Age, abdominal circumference, waist-hip ratio, and hypertension were traditional CVD risk factors significantly associated with higher serum TGF-β1 levels (Table 2). Regarding SLE-related data, disease duration, the presence of anti-SSB, and the use of mycophenolate mofetil were associated with higher and significant circulating TGF-β1. Similarly, the Katz Severity Index, both binary (greater than or equal to 3 points) and continuous, was associated with significantly higher serum levels of TGF-β1. Besides, SLEDAI was associated with higher circulating TGF-β1. However, when this score was broken down into its different categories (no activity, mild, and moderate to very high), no difference was found between the highest compared to the no activity reference category. Moreover, the SDI score was not associated with serum levels of TGF-β1 (Table 2).

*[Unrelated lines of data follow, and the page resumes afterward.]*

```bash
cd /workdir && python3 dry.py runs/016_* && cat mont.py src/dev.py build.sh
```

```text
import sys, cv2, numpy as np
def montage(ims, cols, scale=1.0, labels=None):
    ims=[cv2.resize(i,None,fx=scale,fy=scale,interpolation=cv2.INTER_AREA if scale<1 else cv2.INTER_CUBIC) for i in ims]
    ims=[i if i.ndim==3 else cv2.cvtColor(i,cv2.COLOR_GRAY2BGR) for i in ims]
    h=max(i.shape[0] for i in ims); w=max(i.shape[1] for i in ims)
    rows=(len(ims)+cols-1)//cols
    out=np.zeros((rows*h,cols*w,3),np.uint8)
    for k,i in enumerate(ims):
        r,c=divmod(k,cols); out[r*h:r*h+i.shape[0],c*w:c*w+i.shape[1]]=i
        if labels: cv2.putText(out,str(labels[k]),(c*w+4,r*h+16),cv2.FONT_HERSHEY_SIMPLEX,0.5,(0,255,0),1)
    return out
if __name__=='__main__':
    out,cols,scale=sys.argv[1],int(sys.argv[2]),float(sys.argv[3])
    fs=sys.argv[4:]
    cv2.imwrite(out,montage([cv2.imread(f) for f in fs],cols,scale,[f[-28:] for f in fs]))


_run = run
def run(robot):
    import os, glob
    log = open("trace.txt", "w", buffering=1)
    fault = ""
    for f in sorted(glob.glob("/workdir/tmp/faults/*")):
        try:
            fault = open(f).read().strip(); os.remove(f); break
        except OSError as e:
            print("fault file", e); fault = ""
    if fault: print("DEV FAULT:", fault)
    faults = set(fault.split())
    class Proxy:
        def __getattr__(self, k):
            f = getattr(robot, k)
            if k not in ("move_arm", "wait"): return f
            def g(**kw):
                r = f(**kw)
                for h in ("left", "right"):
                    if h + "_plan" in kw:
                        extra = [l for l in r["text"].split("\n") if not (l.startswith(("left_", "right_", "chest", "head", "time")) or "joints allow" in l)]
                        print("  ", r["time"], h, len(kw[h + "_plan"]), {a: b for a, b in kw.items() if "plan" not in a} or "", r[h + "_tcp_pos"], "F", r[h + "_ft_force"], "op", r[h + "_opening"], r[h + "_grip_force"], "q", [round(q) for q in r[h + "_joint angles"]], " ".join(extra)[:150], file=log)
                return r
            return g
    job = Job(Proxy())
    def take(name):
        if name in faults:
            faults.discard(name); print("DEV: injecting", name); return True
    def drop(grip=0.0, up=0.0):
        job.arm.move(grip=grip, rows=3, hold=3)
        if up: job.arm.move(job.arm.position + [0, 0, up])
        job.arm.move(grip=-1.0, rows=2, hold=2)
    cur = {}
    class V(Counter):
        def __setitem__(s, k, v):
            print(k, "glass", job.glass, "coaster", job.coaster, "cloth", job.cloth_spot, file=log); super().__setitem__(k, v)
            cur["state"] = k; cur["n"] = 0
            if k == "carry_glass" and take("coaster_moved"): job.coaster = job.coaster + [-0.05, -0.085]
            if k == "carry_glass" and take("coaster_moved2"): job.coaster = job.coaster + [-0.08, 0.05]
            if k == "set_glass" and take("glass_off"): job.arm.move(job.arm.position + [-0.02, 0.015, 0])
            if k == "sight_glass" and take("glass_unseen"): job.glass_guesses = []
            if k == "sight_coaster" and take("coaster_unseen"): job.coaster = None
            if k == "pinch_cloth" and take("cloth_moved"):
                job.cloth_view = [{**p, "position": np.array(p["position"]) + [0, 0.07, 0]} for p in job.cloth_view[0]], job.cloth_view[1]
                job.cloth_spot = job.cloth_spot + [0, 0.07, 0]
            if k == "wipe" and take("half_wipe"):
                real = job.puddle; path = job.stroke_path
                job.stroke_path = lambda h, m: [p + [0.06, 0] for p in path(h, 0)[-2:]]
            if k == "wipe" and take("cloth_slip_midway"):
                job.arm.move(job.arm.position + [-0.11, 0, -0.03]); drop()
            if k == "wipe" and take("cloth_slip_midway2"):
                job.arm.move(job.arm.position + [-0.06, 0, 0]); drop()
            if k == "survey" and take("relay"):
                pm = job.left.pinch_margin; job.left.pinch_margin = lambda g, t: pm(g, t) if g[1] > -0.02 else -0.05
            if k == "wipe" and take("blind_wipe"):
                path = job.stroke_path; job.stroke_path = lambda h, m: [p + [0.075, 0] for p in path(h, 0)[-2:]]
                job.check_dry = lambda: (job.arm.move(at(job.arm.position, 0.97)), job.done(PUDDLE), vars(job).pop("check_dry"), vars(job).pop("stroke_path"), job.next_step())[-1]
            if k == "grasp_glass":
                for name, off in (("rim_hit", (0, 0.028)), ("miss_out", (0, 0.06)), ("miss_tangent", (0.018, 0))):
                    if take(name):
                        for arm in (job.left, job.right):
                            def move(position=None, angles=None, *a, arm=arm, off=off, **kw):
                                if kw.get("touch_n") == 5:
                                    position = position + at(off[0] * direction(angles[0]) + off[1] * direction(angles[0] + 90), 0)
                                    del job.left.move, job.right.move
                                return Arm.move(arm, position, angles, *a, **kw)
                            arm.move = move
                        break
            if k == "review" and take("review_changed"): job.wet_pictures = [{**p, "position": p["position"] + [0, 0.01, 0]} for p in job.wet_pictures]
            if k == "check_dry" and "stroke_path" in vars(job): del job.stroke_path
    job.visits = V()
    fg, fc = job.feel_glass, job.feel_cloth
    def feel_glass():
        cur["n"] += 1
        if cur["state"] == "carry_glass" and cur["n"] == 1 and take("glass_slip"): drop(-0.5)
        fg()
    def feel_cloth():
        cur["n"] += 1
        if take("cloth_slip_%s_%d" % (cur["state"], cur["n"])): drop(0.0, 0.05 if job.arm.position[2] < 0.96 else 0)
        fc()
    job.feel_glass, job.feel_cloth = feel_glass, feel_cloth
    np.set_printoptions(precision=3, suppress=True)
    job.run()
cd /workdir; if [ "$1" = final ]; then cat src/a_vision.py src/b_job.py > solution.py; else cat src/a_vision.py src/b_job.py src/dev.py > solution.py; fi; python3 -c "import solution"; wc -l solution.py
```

Table 2 Demographics and disease characteristics relation to TGF-β1 serum levels
Full size table

Multivariable relationship of circulating TGF-β1 with lipid pattern, indices of insulin resistance, and subclinical carotid atherosclerosis

The relationship of TGF-β1 serum levels (as an independent variable) with lipid-related molecules, insulin resistance indices, and carotid subclinical atherosclerosis is shown in Table 3. In the univariable analysis, circulating TGF-β1 was positively and significantly associated with higher triglyceride levels, LDL:HDL cholesterol and apo B:apoA1 ratios, lipoprotein (a), and atherogenic index. In addition, TGF-β1 was associated with significantly lower levels of HDL cholesterol and apolipoprotein A1. These associations remained after adjustment for confounding factors, with the exception of triglycerides and lipoprotein (a). Besides, glucose homeostasis metabolism molecules and insulin resistance indices were not associated with TGF-β1 in the univariable analysis. Remarkably, TGF-β1 was associated with the presence of carotid plaque not only after adjustment for demographics (age, sex, BMI, diabetes, hypertension, and aspirin use) but also after adjustment for relationships of TGF-β1 with lipid profile molecules and insulin resistance, plus SLEDAI score (odds ratio 1.14 [95% confidence interval 1.003–1.30], p = 0.045) (Table 3).

Table 3 Multivariable analysis of the relation of TGF-β1 to lipid pattern, insulin resistance indices, and carotid subclinical atherosclerosis
Full size table

Discussion

Our study is the largest in the literature that addresses the relationship of TGF-β1 with subclinical atherosclerosis in patients with SLE. According to our results, patients with carotid plaque have higher circulating TGF-β1 compared to those without it. Therefore, we believe that TGF-β1 may be involved in the mechanisms that lead to CVD in patients with SLE.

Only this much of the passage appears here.